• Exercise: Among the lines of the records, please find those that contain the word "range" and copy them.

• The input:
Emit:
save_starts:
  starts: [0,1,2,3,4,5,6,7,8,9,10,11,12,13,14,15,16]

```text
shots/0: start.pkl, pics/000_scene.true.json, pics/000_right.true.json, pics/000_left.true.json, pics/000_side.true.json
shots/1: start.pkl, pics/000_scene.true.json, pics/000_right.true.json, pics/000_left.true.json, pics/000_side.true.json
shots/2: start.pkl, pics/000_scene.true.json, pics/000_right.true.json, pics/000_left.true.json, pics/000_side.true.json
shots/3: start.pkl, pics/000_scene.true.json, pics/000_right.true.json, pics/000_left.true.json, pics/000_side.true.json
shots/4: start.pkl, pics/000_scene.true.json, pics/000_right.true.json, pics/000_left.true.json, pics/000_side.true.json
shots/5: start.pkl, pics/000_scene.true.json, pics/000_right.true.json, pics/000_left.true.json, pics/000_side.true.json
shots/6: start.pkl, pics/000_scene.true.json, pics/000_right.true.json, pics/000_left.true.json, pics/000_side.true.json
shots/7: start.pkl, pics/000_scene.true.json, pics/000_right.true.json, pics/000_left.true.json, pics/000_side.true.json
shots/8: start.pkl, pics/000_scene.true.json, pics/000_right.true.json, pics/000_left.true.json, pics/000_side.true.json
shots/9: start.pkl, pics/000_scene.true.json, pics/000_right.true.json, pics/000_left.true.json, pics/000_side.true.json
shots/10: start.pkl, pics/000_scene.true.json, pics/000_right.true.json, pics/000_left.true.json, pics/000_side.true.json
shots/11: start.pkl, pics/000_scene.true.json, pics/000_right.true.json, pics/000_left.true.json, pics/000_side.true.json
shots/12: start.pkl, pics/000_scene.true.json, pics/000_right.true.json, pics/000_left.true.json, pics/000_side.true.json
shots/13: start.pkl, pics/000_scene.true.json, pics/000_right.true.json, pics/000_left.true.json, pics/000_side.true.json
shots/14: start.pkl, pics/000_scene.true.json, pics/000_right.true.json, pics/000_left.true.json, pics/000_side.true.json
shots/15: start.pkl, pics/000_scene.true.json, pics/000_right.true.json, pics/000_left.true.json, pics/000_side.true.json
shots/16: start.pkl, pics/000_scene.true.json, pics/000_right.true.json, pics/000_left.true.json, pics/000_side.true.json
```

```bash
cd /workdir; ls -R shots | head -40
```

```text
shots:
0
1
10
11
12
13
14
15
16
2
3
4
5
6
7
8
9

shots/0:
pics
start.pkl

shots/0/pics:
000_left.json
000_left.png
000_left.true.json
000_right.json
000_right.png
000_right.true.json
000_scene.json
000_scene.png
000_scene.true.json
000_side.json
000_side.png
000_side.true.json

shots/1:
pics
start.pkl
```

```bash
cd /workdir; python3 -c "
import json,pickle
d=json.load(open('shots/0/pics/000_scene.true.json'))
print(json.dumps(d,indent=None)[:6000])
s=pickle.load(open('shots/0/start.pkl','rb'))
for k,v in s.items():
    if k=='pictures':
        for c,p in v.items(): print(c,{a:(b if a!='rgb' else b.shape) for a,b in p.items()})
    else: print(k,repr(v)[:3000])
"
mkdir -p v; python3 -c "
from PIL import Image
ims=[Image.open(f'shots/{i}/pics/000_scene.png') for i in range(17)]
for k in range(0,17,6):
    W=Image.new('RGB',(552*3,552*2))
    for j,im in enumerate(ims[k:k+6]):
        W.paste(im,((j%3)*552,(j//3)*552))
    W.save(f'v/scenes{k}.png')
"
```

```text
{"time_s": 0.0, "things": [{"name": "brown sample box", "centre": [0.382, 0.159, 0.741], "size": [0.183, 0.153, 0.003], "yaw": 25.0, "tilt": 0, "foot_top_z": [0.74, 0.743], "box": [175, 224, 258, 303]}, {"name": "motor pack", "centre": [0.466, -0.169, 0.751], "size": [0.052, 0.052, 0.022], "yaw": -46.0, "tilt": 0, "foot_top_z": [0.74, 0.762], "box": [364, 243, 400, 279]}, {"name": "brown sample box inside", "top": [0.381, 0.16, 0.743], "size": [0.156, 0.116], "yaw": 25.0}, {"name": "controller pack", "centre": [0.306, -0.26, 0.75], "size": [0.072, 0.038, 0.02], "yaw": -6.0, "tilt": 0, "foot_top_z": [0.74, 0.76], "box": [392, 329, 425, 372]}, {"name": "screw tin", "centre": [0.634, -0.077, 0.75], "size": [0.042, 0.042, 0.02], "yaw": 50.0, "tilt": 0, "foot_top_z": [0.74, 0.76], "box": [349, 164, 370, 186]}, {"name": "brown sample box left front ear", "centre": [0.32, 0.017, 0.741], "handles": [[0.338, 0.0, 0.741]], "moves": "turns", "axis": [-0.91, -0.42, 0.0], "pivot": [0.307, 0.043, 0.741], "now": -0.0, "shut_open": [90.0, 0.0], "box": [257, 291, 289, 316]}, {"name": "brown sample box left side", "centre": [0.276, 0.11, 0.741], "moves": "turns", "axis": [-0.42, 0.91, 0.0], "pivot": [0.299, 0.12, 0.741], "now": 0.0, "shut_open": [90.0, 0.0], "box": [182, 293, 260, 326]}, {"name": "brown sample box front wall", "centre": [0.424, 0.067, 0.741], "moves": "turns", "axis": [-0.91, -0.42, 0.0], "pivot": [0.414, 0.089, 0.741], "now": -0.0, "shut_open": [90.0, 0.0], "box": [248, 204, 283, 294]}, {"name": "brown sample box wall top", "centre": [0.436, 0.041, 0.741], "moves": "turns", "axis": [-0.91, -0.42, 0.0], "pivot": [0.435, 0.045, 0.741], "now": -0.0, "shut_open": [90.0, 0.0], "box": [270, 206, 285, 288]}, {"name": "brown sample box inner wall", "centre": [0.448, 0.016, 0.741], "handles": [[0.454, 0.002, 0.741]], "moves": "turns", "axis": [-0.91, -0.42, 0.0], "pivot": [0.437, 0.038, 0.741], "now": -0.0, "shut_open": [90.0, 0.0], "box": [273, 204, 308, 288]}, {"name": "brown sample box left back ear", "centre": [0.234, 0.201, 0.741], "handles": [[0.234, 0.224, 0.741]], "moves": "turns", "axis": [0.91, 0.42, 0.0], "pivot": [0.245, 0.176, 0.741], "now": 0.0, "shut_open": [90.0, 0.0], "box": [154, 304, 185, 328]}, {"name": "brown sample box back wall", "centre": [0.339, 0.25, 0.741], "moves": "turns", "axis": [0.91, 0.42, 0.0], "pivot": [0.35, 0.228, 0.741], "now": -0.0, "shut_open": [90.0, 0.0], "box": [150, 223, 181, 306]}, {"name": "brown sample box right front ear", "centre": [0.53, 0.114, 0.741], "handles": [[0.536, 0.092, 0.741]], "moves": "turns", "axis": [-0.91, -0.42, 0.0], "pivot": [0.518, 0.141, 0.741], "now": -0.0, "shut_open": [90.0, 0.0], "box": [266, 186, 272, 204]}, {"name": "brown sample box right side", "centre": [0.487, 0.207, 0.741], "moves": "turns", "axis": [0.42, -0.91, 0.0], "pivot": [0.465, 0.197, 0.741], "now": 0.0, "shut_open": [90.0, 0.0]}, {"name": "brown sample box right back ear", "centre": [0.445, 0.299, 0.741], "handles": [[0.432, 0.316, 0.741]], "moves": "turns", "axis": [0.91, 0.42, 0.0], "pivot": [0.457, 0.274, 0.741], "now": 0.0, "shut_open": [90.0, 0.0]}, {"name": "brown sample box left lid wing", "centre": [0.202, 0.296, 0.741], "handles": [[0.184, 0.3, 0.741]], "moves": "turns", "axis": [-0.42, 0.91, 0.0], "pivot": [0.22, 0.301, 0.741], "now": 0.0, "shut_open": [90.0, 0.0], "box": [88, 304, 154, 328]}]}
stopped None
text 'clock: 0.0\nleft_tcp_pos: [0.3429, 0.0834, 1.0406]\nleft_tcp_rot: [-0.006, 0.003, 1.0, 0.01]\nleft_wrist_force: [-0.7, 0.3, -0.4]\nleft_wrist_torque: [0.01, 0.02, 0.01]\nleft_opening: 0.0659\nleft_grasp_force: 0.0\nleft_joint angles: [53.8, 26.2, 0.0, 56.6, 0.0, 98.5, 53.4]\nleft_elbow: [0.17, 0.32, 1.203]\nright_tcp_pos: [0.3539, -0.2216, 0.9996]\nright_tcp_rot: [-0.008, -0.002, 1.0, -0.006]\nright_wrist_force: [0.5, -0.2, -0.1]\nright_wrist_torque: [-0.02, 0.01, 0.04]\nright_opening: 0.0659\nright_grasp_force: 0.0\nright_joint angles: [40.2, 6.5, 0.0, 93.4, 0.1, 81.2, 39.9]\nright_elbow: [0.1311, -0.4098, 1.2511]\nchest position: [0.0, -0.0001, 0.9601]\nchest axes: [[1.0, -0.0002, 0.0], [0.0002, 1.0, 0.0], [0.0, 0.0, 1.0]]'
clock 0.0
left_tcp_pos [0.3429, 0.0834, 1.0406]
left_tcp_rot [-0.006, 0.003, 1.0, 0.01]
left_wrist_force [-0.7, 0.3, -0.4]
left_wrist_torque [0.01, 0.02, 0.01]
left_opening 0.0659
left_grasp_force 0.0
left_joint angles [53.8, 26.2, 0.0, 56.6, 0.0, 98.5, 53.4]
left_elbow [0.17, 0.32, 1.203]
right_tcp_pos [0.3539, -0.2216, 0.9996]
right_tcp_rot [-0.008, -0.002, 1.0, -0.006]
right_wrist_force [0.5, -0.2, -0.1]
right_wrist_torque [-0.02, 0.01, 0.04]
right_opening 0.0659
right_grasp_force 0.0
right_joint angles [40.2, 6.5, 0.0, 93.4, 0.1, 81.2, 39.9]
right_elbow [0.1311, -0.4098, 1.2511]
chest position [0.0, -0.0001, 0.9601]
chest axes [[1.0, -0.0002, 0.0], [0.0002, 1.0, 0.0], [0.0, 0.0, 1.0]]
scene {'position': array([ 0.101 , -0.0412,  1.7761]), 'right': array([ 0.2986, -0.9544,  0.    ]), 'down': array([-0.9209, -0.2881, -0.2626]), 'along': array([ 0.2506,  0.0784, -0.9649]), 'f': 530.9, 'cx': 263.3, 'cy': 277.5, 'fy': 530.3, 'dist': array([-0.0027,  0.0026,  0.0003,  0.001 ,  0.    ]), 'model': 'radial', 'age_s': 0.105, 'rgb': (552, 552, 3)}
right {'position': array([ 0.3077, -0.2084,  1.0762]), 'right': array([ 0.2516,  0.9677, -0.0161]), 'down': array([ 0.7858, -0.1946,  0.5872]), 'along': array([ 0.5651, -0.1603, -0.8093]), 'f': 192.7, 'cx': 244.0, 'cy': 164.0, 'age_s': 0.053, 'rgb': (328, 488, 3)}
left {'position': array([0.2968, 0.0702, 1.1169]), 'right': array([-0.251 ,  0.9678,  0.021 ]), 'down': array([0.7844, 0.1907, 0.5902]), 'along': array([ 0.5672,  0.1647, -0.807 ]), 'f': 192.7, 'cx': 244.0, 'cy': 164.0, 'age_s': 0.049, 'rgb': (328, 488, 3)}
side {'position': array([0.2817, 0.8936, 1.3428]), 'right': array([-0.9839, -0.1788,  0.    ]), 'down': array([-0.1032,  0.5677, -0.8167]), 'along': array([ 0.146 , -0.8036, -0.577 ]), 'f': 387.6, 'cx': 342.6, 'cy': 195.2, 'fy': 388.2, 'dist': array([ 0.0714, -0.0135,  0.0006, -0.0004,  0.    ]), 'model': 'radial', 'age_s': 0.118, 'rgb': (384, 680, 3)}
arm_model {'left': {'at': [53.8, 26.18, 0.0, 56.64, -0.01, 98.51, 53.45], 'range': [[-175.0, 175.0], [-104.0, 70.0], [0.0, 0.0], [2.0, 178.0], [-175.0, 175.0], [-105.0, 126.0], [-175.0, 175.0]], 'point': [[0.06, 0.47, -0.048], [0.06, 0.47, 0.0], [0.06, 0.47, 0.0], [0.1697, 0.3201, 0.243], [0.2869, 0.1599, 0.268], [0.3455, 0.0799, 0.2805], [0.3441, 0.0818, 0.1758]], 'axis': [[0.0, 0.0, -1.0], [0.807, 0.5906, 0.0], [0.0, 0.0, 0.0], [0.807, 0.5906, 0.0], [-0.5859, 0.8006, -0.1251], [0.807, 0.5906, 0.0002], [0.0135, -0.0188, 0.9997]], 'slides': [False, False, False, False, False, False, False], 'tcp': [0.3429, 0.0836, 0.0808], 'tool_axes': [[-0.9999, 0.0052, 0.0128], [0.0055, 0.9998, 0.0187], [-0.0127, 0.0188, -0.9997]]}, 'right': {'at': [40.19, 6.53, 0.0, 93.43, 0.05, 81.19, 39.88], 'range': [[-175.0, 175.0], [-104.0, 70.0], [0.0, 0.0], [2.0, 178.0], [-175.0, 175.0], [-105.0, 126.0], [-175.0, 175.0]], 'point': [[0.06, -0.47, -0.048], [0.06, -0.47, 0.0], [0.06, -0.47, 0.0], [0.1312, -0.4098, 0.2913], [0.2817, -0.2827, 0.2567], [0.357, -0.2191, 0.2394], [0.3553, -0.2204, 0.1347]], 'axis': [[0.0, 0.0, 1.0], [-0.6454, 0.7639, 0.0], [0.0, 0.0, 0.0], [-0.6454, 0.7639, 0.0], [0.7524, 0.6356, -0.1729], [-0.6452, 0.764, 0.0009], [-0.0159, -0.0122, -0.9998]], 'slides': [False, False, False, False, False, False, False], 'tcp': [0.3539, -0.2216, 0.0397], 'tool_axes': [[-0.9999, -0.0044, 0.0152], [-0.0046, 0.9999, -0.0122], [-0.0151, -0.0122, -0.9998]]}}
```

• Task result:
ims=[Image.open(f'shots/{i}/pics/000_scene.png') for i in range(17)]
for k in range(0,17,6):
arm_model {'left': {'at': [53.8, 26.18, 0.0, 56.64, -0.01, 98.51, 53.45], 'range': [[-175.0, 175.0], [-104.0, 70.0], [0.0, 0.0], [2.0, 178.0], [-175.0, 175.0], [-105.0, 126.0], [-175.0, 175.0]], 'point': [[0.06, 0.47, -0.048], [0.06, 0.47, 0.0], [0.06, 0.47, 0.0], [0.1697, 0.3201, 0.243], [0.2869, 0.1599, 0.268], [0.3455, 0.0799, 0.2805], [0.3441, 0.0818, 0.1758]], 'axis': [[0.0, 0.0, -1.0], [0.807, 0.5906, 0.0], [0.0, 0.0, 0.0], [0.807, 0.5906, 0.0], [-0.5859, 0.8006, -0.1251], [0.807, 0.5906, 0.0002], [0.0135, -0.0188, 0.9997]], 'slides': [False, False, False, False, False, False, False], 'tcp': [0.3429, 0.0836, 0.0808], 'tool_axes': [[-0.9999, 0.0052, 0.0128], [0.0055, 0.9998, 0.0187], [-0.0127, 0.0188, -0.9997]]}, 'right': {'at': [40.19, 6.53, 0.0, 93.43, 0.05, 81.19, 39.88], 'range': [[-175.0, 175.0], [-104.0, 70.0], [0.0, 0.0], [2.0, 178.0], [-175.0, 175.0], [-105.0, 126.0], [-175.0, 175.0]], 'point': [[0.06, -0.47, -0.048], [0.06, -0.47, 0.0], [0.06, -0.47, 0.0], [0.1312, -0.4098, 0.2913], [0.2817, -0.2827, 0.2567], [0.357, -0.2191, 0.2394], [0.3553, -0.2204, 0.1347]], 'axis': [[0.0, 0.0, 1.0], [-0.6454, 0.7639, 0.0], [0.0, 0.0, 0.0], [-0.6454, 0.7639, 0.0], [0.7524, 0.6356, -0.1729], [-0.6452, 0.764, 0.0009], [-0.0159, -0.0122, -0.9998]], 'slides': [False, False, False, False, False, False, False], 'tcp': [0.3539, -0.2216, 0.0397], 'tool_axes': [[-0.9999, -0.0044, 0.0152], [-0.0046, 0.9999, -0.0122], [-0.0151, -0.0122, -0.9998]]}}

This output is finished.